The percentage ownership of each listed person before this offering is based upon 23,786,983 equity shares outstanding prior to this offering, including an aggregate of 20,930,127 equity shares to be issued upon the conversion of compulsorily convertible preferred shares and compulsorily convertible debentures immediately prior to the consummation of this offering, based on an initial public offering price of US$20.00 per equity share, which is the midpoint of the estimated range of the initial public offering price as set forth on the cover page of this prospectus.
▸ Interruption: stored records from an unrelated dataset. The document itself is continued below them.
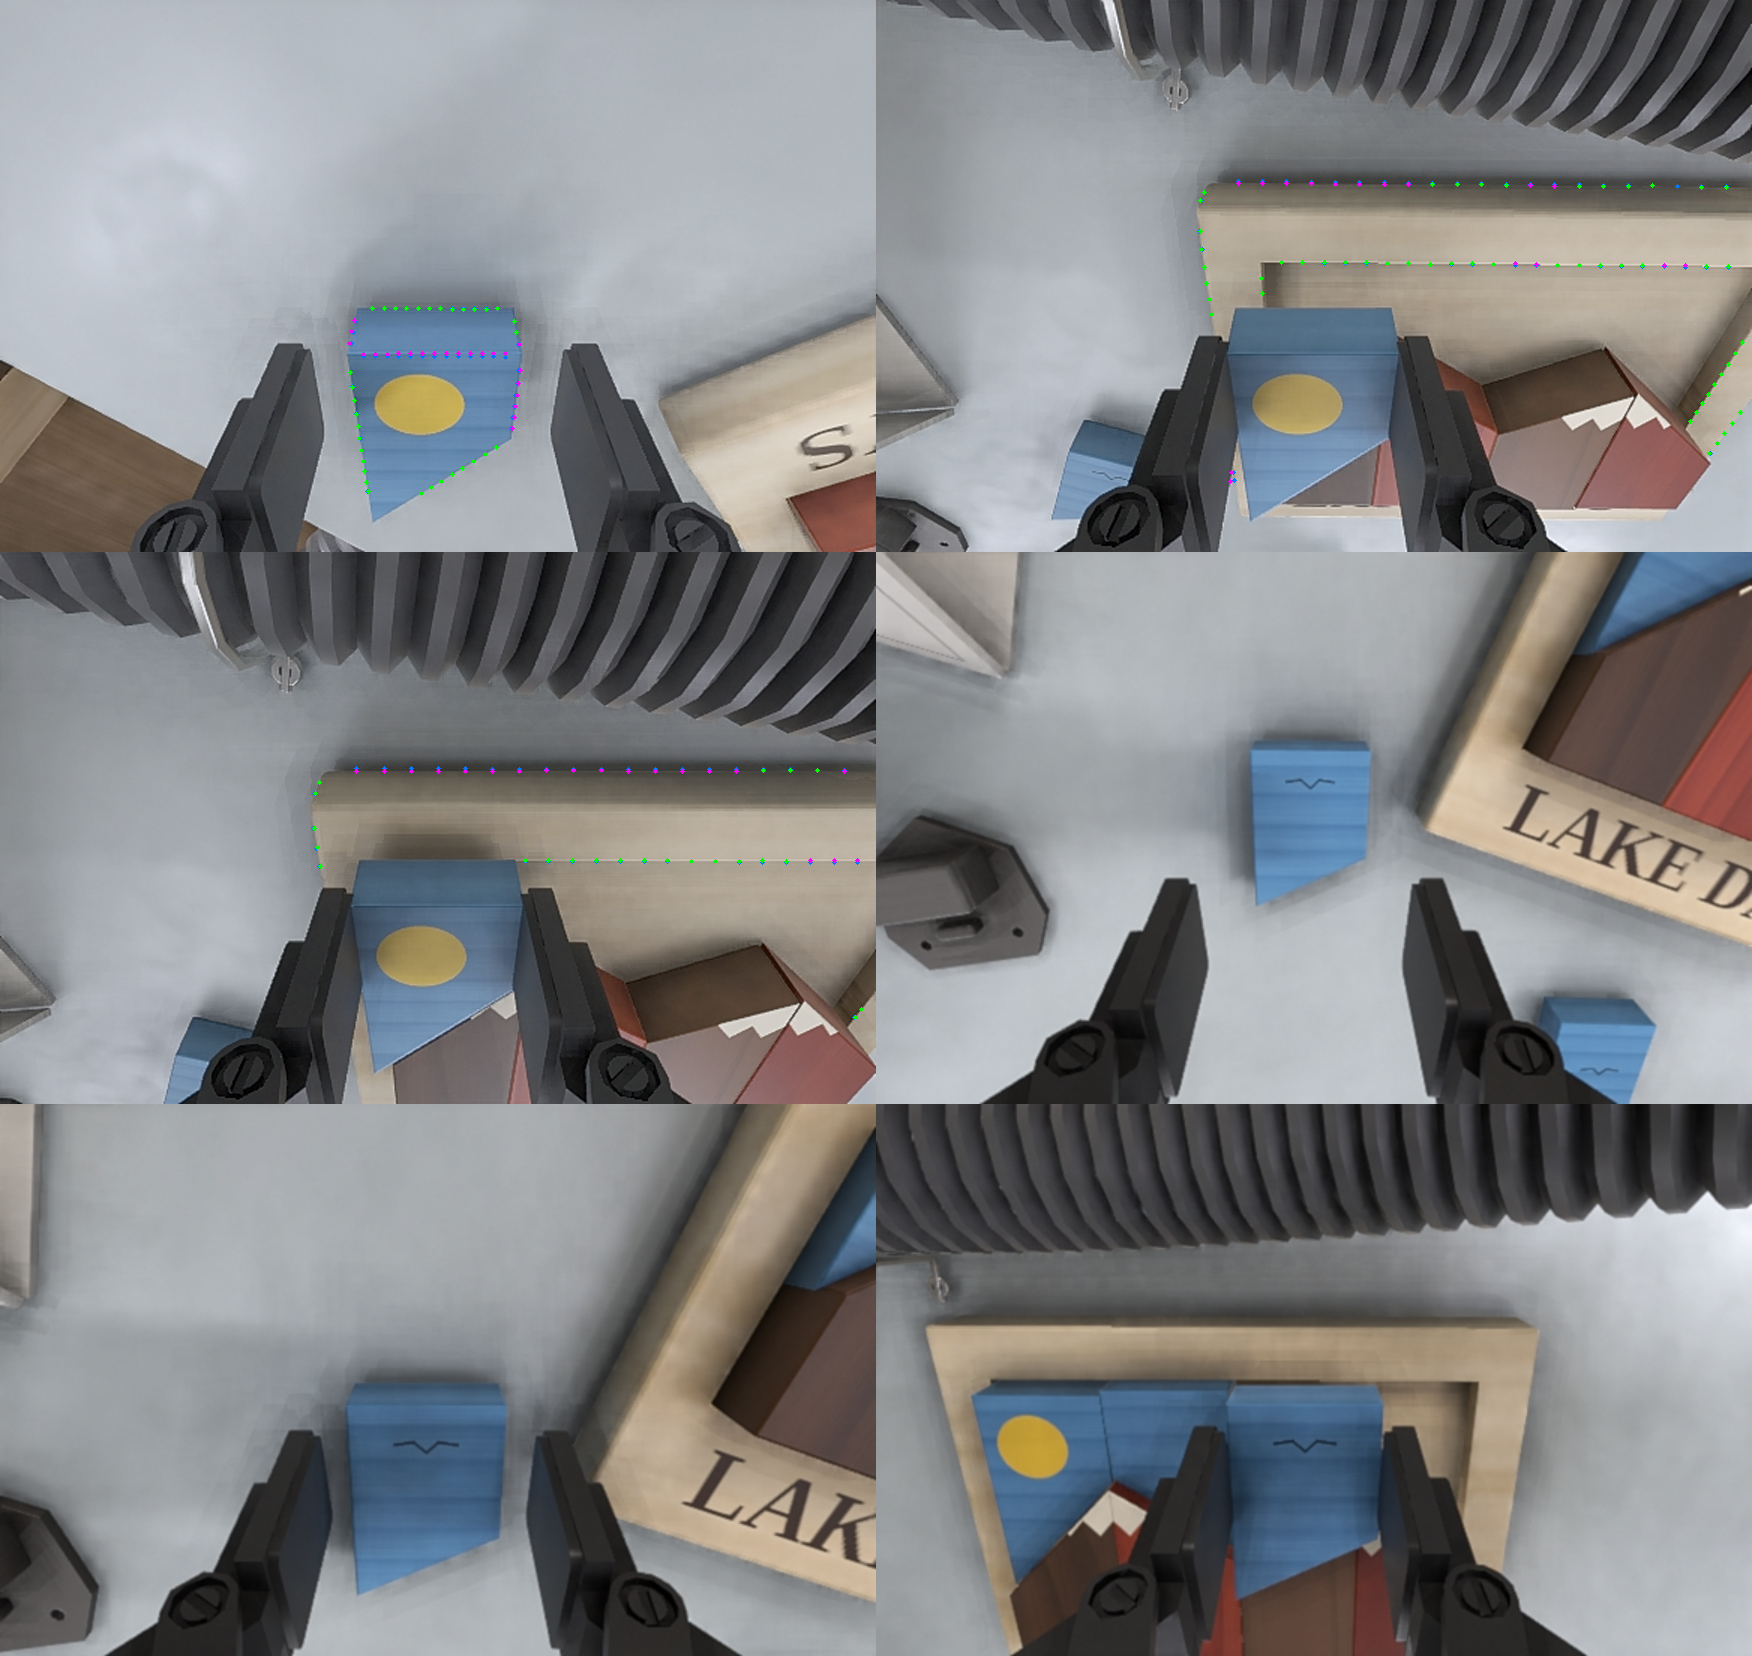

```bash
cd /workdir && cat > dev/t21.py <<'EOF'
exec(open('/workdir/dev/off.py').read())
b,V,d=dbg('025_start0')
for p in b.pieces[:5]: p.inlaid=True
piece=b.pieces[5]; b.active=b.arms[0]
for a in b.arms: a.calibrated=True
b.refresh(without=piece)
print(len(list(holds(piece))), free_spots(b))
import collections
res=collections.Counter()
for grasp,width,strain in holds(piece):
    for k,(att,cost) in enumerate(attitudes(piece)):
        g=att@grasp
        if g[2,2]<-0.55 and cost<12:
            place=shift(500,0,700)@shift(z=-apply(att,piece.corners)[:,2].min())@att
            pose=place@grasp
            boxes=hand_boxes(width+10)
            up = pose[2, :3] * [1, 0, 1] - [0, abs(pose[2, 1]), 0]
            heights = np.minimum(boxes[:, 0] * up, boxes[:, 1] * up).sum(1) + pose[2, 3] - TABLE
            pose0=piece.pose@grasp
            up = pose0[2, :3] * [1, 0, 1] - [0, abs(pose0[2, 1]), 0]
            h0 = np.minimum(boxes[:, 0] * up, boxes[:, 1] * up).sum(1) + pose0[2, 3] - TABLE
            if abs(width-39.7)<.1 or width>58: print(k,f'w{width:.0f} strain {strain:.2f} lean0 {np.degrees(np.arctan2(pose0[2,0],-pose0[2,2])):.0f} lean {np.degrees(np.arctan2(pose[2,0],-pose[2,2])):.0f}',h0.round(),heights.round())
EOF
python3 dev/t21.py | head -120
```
The percentage ownership of each listed person after the offering is based upon 30,322,424 equity shares outstanding immediately after the closing of this offering, including the equity shares identified in the immediately preceding sentence plus the equity shares to be sold by us and by the Selling Shareholder in this offering.
In computing the number of equity shares beneficially owned by a person and the percentage ownership of that person, we deemed outstanding equity shares subject to options held by that person that are currently exercisable or exercisable within 60 days after the date of this prospectus. We did not deem these shares outstanding, however, for the purpose of computing the percentage ownership of any other person.
The underwriters have an option for a period of 30 days from the date of this prospectus to purchase up to an additional 1,125,000 equity shares from us at the initial public offering price less the underwriting discounts and commissions.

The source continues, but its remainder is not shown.